Hacerse el muerto, Andrés Neuman
“La esponja, dijo, pásame la esponja un poco más arriba,
dijo mi madre, sentada en la bañera de su habitación. Arriba, ahí, la esponja,
me pidió, y a mí me impresionó el esfuerzo que había tenido que hacer para
pronunciar una frase tan sencilla. Y yo le pasé la esponja por la espalda, hice
círculos en los hombros, recorrí los omoplatos, descendí por la columna…”.
Estas son las
primeras líneas que señalé de Hacerse el
muerto. Las primeras palabras con peso, pensé. La mejor parte del libro son
las historias dedicadas a la memoria de la madre. Ahí nos encontramos los
primeros relatos que justifican el libro, relatos estremecidos pero sin alzar
la voz, como ‘Madre atrás’ o ‘Una silla para alguien’.
Toda la ternura y
el dolor ante la desaparición de la madre está aquí: “Ven, voy a peinarte, voy a ordenarte los cabellos”. Esto es
poesía.
A partir de aquí el
libro se infla de aire y toma altura.
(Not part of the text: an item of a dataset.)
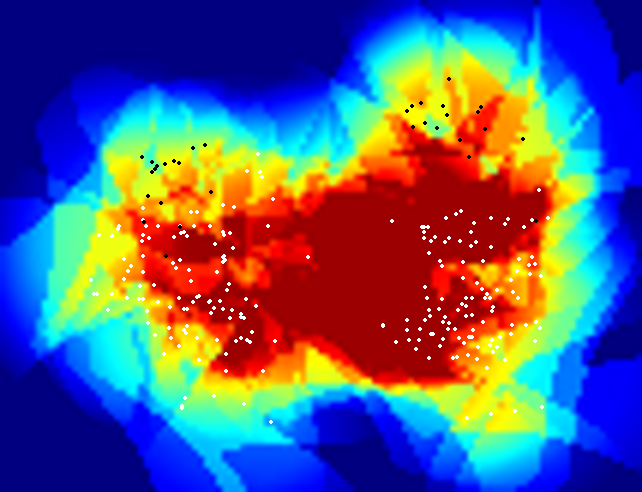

En ‘Una rama más alta’ tenemos un ejemplo
perfecto de cómo cerrar un relato dejándolo abierto. Neuman escribe en su
dodecálogo del cuentista: “Hay cuentos
que merecerían terminar en punto y coma;”, y se ha aplicado la lección terminando
(a tiempo) muchas veces con maestría. Y luego viene, a mi juicio, la segunda
justificación del libro: el magnífico relato ‘Anabela y el peñón’, que serviría
para enseñar en qué consiste el difícil arte
de la elipsis.
De aquí hasta el
final rescato tres más: ‘Las cosas que no hacemos’, una lírica reflexión sobre
la vida en pareja como eterna potencialidad; ‘El infierno de Sor Juana’, la
historia de una ex-monja ninfómana y ‘Monólogo de la mirona’, otro portento de
sencillez y efectismo.
Hacerse el muerto va de menos a
más. Lo que parece sencillo acaba saliendo a lección por palabra casi. El lector
despierta y se emociona. Trabajo hecho. Un libro eficaz, escrito con solvencia
y que encierra siempre más de lo que parece.